Wednesday, March 15, 2017
No More Clark Gable
It's foggy out this morning -- the back of the garden is shrouded in white so I can't tell whether the marauding foxes visited our new plants again. Yesterday morning we found one dug up for the second time. We put it back in the ground, but surely every time it's unearthed its chances for survival grow slimmer.
There's lots of yellow out there now -- the daffodils, the mimosa/acacia tree that I walk past every day, and now the forsythia by our bedroom window too. And trees like the ones I posted Monday, like big pink clouds.
Dave and I finished the second season of "The Man in the High Castle." I've decided to read the book, by Philip K. Dick. I'm curious to see how much of the TV show is in the original work. It's a pretty complex show and the book is slim enough to be called a novella, so I'm thinking the TV folks have beefed it up. Which is fine -- I just want to compare.
Speaking of books, we're weeding the biography section in the library. We have a parent volunteer who was a librarian in a past life, and she's doing it for us -- she's been making good choices so far, though we have final approval. Jennifer Love Hewitt? Out! A gigantic, tiny-type, read-only-once, 40-year-old biography of Cromwell by Antonia Fraser? Out! Clark Gable? Out!
We have a lot of old biographies, especially of Hollywood types, that I think were probably donations at some point. The fact is, students are not likely to ever use them for research -- especially now that we have the Internet. And kids just aren't going to read huge tomes like Ms. Fraser's, as authoritative as she is. (I did save her book on Henry VIII's wives, and of course we have her classic "Mary, Queen of Scots" around somewhere.)

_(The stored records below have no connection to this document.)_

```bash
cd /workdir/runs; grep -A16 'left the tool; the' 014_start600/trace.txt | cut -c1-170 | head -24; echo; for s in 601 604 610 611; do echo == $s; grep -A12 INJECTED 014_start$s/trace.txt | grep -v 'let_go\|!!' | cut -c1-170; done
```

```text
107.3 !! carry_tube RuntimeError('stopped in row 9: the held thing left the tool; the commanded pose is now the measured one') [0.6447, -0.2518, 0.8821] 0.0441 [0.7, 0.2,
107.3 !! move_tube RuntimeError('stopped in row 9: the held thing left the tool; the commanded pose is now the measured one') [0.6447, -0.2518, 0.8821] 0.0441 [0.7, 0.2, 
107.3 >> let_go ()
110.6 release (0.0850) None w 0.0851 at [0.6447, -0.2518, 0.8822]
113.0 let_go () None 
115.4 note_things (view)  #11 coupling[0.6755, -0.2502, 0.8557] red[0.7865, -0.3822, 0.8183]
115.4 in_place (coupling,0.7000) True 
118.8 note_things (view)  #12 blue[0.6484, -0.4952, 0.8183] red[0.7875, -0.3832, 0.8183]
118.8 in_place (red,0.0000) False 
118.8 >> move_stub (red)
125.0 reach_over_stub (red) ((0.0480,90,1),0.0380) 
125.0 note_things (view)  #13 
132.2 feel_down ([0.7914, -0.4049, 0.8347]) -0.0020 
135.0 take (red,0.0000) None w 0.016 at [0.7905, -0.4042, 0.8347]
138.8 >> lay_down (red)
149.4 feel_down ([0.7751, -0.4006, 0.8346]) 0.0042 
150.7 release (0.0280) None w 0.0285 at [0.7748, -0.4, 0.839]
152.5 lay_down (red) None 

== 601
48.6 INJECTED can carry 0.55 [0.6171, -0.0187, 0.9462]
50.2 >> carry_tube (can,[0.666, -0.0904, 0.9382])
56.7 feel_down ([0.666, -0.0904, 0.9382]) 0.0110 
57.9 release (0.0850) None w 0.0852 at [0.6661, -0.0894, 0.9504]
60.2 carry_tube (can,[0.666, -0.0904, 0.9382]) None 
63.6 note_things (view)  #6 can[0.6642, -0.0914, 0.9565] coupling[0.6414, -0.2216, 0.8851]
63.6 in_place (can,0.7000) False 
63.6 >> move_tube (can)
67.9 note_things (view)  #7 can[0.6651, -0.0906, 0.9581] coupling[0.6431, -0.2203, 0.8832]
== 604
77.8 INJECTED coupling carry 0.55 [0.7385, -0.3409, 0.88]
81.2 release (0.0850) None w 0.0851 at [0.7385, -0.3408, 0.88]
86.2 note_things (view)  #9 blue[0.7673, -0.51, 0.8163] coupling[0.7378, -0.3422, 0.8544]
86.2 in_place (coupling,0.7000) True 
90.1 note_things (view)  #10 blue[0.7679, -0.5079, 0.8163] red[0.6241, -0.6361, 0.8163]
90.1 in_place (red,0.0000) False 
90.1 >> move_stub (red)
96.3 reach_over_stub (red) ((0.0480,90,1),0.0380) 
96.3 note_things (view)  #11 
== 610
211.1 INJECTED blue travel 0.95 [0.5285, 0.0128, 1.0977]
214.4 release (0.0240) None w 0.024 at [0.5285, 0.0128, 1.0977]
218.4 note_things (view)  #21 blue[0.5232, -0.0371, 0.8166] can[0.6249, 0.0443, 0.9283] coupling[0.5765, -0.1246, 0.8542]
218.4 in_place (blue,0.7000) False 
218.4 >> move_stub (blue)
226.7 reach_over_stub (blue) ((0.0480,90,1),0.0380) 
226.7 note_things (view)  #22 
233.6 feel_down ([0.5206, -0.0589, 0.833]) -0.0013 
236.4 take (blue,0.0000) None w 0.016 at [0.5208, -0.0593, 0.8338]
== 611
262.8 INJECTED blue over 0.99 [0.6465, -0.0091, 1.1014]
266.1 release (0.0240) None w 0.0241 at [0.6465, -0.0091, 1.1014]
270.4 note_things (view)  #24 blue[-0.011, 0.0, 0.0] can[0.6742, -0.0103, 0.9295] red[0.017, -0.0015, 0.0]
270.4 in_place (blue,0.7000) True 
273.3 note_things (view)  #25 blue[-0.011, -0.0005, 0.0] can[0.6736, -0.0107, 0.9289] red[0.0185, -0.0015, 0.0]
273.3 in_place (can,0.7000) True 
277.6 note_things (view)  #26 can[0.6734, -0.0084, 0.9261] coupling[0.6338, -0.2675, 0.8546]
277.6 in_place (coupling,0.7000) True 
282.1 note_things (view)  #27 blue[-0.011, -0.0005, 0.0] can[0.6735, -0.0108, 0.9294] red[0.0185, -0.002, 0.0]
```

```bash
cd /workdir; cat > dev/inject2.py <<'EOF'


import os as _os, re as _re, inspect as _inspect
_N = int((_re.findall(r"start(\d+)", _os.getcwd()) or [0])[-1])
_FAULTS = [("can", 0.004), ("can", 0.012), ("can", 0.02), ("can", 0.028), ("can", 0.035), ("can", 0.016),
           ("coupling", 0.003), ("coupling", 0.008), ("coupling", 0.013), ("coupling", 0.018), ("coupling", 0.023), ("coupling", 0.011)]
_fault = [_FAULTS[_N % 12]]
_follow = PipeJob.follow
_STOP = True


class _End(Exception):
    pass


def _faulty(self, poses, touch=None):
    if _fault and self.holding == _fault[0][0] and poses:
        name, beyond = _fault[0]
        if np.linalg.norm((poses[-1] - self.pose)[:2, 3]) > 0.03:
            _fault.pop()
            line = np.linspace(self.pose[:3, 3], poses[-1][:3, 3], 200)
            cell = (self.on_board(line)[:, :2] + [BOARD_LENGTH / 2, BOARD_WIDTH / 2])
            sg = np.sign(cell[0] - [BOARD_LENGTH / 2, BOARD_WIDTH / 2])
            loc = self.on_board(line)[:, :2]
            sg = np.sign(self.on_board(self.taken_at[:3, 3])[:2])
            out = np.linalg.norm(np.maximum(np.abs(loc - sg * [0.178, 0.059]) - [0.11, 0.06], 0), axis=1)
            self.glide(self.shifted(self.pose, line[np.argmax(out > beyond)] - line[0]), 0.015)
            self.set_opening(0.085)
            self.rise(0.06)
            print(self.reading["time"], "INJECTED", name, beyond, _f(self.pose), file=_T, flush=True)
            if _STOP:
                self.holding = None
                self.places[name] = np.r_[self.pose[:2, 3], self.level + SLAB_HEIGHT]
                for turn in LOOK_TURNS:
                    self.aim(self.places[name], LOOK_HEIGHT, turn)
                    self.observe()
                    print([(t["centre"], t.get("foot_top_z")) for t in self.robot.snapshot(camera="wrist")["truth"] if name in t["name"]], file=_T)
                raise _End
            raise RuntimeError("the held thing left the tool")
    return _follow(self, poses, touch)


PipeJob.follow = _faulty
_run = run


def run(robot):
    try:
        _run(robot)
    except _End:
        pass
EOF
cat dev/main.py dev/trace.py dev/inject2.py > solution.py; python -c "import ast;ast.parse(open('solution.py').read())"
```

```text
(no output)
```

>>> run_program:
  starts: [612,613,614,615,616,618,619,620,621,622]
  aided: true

In photo news, Lonely Planet used a couple of my pictures in a feature about buildings that look like faces. (For free, natch, but I did give permission.) I also allowed a health-care authority in South London to use one of my pictures on their web site (which isn't live yet). I gave it to them for free, but they've now offered to give me a £25 restaurant voucher, so that's a nice little unexpected reward.
(Photo: Restocking a pub in West Hampstead, a few days ago.)
How nice that you have an actual librarian volunteering her time...Sounds like she's doing well with the weeding. She may be able to give you some tips on book recommendations and collection development. Sorry about your plants and the foxes.
ReplyDeleteCongratulations on your Lonely Planet pictures!
ReplyDeleteI hope the lady volunteer doesn't come across "REED AMONG THE BULLRUSHES", the unauthorised biography of Steven Reed. It contains several raunchy passages that would make her blush with disapproval or embarrassment. There's also the chapter where Reed madly assaults and badly injures a bunch of eighth graders who have been rearranging the library shelves just for mischief. This is not what baseball bats are for.
It's so cool to be published, Steve! Proud of you!
ReplyDeletehow nice that your photography is getting notice. not getting paid but hopefully they credit you.
ReplyDeleteI watched both seasons of The Man in The High Castle, but I had a lot of issues with it; i can't go into them without giving spoilers for those who haven't yet watched, but i did wonder if the whole enterprise was in part designed to numb us to the proliferation of the swastika, and did you notice all the aryan supremacy folk had the best "things"? And consider who dies along the way. I would so love to sit down and have a discussion with you about the whole thing, including the holes in the plot, and the almost total absence of people of color, not counting the Japanese. I'd love to know how the series landed for you, and how much of the ickiness i felt was informed by the shoes in which i stand.
ReplyDeleteIt sounds like London is a colorful place right now. I agree with you about the samurai costumes. There is a lot of similarities with the Star Wars costumes.
ReplyDeleteHow nice to be appreciated far and wide! The Lonely Planet article was fun - especially the chicken church in Florida. Did nobody notice that in the drawings, I wonder? But if they had, we wouldn't have that perfect chicken :)
ReplyDeleteI find it hard to weed out books. On the other hand when our librarian weeded out books, I came home with books!
ReplyDeletea few years ago , our weather and London's weather were twins. Our weather has slipped this year into some messy, howling, dark, freezing, horror. London continues to improve. I take this as an omen.
ReplyDeleteWe even have fog here in southern California i the early morning! It seems a bit early for June gloom, but that's what's going on I guess in this climate change era.
ReplyDeleteI have Antonia Fraser's 'Mary Queen of Scots" around somewhere too.